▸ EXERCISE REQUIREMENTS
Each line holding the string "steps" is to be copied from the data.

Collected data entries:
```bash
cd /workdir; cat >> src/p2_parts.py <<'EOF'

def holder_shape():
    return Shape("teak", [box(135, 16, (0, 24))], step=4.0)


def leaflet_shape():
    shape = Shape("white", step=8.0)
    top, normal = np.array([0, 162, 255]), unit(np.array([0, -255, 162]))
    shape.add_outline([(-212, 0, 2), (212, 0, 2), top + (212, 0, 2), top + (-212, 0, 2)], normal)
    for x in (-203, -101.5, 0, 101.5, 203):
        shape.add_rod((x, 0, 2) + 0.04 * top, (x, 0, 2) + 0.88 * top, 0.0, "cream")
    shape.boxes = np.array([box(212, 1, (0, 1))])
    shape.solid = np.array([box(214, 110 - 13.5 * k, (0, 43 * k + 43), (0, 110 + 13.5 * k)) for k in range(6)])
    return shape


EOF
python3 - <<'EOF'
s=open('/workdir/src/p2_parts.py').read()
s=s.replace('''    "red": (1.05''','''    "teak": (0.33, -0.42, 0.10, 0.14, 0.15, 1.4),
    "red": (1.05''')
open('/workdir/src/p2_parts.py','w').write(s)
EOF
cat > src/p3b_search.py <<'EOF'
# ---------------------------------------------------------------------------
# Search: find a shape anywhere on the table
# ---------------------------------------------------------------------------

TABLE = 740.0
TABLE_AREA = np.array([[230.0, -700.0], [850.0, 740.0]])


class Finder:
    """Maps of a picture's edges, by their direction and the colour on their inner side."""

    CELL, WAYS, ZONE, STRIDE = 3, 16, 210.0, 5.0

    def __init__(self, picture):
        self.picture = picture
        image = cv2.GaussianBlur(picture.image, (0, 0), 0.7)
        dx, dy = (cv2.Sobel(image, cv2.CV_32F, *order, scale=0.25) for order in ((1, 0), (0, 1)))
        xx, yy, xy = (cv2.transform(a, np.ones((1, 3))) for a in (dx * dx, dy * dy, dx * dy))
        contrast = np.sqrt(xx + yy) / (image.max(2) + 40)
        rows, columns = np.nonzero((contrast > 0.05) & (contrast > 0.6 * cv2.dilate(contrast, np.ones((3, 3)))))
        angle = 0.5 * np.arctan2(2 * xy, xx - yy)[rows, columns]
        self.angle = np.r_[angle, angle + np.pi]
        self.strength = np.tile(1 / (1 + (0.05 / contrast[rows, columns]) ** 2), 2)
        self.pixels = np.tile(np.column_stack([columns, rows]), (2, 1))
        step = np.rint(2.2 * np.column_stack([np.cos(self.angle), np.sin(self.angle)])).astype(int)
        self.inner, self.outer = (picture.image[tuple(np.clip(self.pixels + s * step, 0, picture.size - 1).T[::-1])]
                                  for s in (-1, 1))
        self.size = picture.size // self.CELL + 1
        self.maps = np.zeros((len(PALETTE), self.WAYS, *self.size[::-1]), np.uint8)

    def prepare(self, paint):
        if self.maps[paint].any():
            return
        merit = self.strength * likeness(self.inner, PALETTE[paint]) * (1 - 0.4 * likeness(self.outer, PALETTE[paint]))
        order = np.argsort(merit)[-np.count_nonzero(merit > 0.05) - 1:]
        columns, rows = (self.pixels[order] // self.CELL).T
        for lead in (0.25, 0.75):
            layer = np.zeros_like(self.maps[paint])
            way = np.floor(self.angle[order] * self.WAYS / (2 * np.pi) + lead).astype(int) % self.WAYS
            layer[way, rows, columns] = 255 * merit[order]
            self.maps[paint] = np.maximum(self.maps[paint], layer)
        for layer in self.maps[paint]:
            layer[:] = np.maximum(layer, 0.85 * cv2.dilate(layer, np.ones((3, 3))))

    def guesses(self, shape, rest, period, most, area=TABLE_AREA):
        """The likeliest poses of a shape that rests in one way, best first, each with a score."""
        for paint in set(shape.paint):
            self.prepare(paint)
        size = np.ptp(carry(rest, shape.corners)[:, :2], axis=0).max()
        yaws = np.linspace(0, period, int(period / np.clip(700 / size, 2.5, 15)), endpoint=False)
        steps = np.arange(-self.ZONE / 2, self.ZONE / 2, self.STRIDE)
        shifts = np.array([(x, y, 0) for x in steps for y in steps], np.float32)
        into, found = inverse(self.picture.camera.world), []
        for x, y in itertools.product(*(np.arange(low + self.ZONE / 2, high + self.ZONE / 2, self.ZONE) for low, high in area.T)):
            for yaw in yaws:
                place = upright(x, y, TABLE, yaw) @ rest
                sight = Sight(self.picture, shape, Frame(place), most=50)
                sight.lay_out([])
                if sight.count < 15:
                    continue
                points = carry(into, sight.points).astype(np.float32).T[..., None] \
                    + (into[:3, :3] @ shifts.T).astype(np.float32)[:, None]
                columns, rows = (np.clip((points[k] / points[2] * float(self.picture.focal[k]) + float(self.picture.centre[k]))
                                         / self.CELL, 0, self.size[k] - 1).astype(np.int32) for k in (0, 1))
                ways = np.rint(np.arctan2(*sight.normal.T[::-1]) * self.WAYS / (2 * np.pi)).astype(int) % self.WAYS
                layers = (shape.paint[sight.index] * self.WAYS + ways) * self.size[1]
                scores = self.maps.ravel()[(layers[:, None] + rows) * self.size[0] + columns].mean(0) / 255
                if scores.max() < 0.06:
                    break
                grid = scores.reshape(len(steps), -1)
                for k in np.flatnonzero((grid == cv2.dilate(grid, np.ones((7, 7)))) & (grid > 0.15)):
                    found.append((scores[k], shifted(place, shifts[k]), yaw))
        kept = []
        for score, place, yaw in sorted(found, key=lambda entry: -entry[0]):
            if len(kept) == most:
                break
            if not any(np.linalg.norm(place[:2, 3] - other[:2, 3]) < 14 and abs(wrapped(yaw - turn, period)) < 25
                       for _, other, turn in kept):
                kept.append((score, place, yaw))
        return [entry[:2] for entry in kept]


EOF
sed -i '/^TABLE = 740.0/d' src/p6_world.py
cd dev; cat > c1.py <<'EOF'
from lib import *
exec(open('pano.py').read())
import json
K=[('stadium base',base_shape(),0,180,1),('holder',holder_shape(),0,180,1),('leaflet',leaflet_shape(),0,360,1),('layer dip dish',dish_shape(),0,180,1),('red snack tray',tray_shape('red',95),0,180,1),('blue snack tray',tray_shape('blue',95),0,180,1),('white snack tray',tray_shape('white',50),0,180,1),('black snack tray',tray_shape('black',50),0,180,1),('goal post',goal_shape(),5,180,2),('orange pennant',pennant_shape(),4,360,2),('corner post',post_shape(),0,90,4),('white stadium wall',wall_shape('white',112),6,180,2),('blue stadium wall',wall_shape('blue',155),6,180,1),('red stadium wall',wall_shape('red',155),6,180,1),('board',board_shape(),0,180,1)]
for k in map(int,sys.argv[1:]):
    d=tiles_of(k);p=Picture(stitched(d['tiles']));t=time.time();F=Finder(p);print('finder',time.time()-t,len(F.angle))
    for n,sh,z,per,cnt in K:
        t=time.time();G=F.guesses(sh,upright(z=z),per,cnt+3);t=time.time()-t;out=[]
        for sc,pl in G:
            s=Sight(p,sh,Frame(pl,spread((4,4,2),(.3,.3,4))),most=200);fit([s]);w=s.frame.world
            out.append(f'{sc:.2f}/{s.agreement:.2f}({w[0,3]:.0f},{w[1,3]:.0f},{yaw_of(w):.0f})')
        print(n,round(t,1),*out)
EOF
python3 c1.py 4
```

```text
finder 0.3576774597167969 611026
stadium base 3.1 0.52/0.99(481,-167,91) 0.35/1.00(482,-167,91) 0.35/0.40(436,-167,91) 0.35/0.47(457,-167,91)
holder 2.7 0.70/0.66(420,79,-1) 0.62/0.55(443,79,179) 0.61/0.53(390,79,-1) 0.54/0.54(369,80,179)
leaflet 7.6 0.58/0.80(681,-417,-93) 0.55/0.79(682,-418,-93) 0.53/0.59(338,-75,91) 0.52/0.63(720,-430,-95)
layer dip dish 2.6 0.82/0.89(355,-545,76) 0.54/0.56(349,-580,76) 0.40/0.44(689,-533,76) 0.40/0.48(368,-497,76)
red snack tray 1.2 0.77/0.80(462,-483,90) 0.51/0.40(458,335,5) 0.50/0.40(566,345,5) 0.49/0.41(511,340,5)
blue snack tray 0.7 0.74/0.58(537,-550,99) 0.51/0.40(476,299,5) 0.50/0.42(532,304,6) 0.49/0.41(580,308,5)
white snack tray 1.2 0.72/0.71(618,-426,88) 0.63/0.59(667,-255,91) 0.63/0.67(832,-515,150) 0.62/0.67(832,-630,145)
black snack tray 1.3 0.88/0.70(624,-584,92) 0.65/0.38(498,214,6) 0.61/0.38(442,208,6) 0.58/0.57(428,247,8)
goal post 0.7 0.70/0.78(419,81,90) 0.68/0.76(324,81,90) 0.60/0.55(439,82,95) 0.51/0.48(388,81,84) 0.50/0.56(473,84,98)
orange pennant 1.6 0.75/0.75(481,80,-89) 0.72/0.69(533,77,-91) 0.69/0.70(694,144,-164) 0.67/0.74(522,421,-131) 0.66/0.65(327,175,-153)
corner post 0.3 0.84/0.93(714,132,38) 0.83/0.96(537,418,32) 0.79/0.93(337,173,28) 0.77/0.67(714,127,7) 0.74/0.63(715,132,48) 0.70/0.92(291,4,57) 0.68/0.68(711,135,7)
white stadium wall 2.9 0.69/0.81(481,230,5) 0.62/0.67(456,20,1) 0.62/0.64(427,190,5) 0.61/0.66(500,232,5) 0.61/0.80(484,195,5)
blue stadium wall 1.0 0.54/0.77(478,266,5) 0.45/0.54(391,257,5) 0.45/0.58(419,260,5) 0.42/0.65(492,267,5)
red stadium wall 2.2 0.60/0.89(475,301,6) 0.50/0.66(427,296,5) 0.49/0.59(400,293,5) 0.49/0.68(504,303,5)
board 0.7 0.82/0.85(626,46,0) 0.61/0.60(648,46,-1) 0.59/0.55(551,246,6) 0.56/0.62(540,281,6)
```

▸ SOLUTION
        steps = np.arange(-self.ZONE / 2, self.ZONE / 2, self.STRIDE)
        shifts = np.array([(x, y, 0) for x in steps for y in steps], np.float32)
                grid = scores.reshape(len(steps), -1)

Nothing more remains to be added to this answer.